Jani continued to work hard on organizing the Mt. McCaleb Cemetery veteran’s list so the flags can be placed on the graves this coming Friday, 24 May 2013.

I, on the the other hand, went to the Post Office for our mail, delivered it to Paco, and spent the rest of the day on the sofa. My Gram’s best friend’s former house is getting a facelift right now…located just across from my father’s house – he has something to watch all day.

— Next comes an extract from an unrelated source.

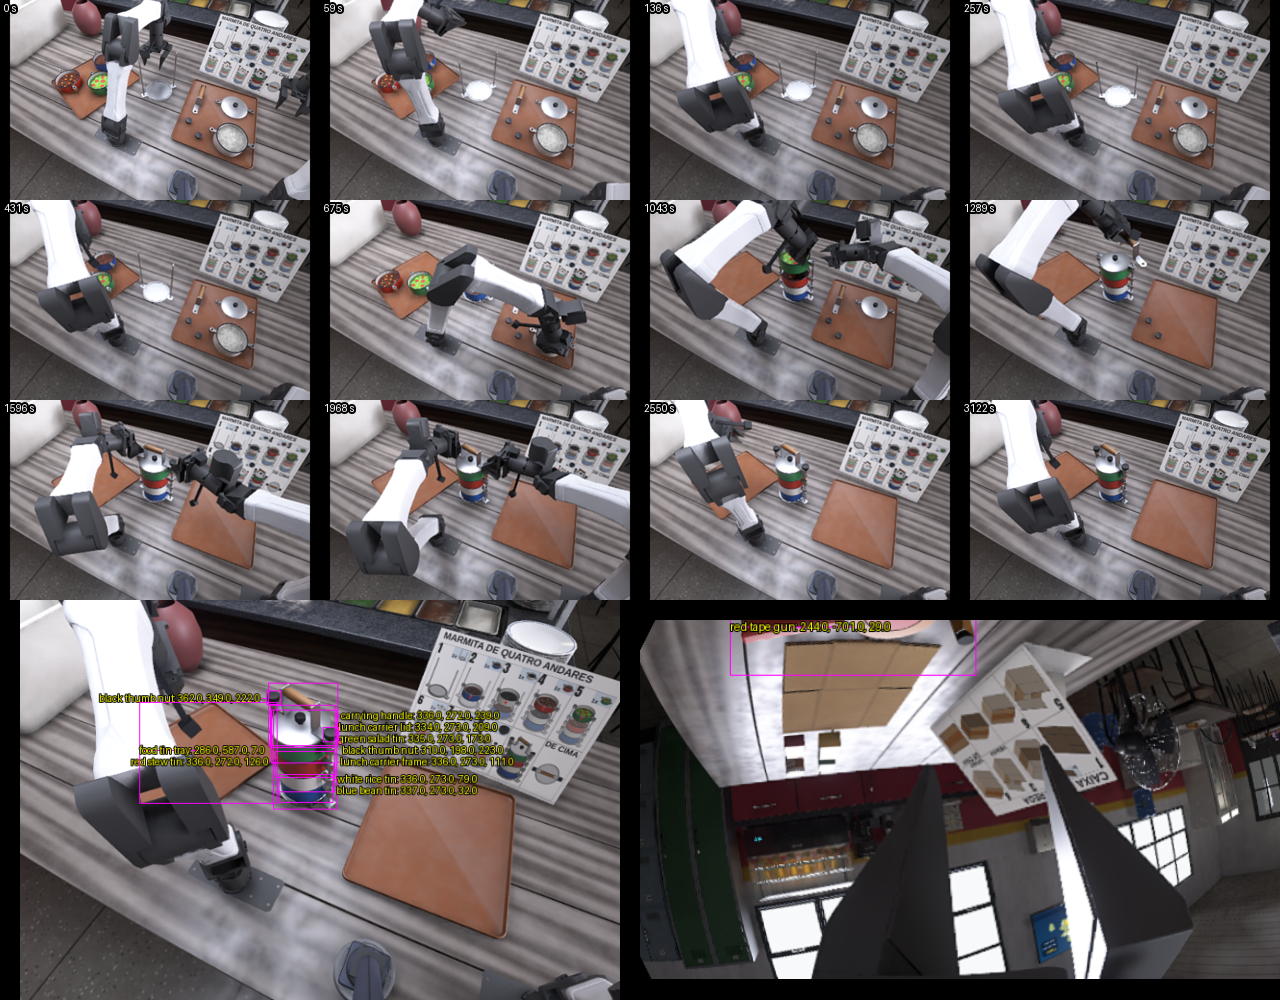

I’m pretty sure my platelet count has improved. My nose is not bleeding at all any more. We go to St. Luke’s Hospital in Twin Falls tomorrow for a lab check and appointment with Dr. Padavanija. Hoping for good news.

Jack Latimer came and applied fertilizer/weed killer to the lawn today.

 This machine he uses delivers liquid fertilizer and weed killer.


Jani walked the cemetery for hours matching veteran’s graves to our list – The commander of the Joe Nowacki American Legion Hall (see LABEL on right side of blog for history of the Mackay, Idaho American Legion) here in Mackay, Campbell Gardett, called to get the list, but I told him it wasn’t quite ready and he’d have to contact Wayne Olsen prior to Friday. Wayne and Shirley Olsen are the Cub and Boy Scouts leaders and hope to have scouts to help actually plant the flags at each veteran’s grave. After Memorial Day, the flags are retrieved and stored at the American Legion Hall.

Just before sunset, Jani walked the dogs on the MIne Hill while I slept on the sofa. Boy is my life EXCITING of late :).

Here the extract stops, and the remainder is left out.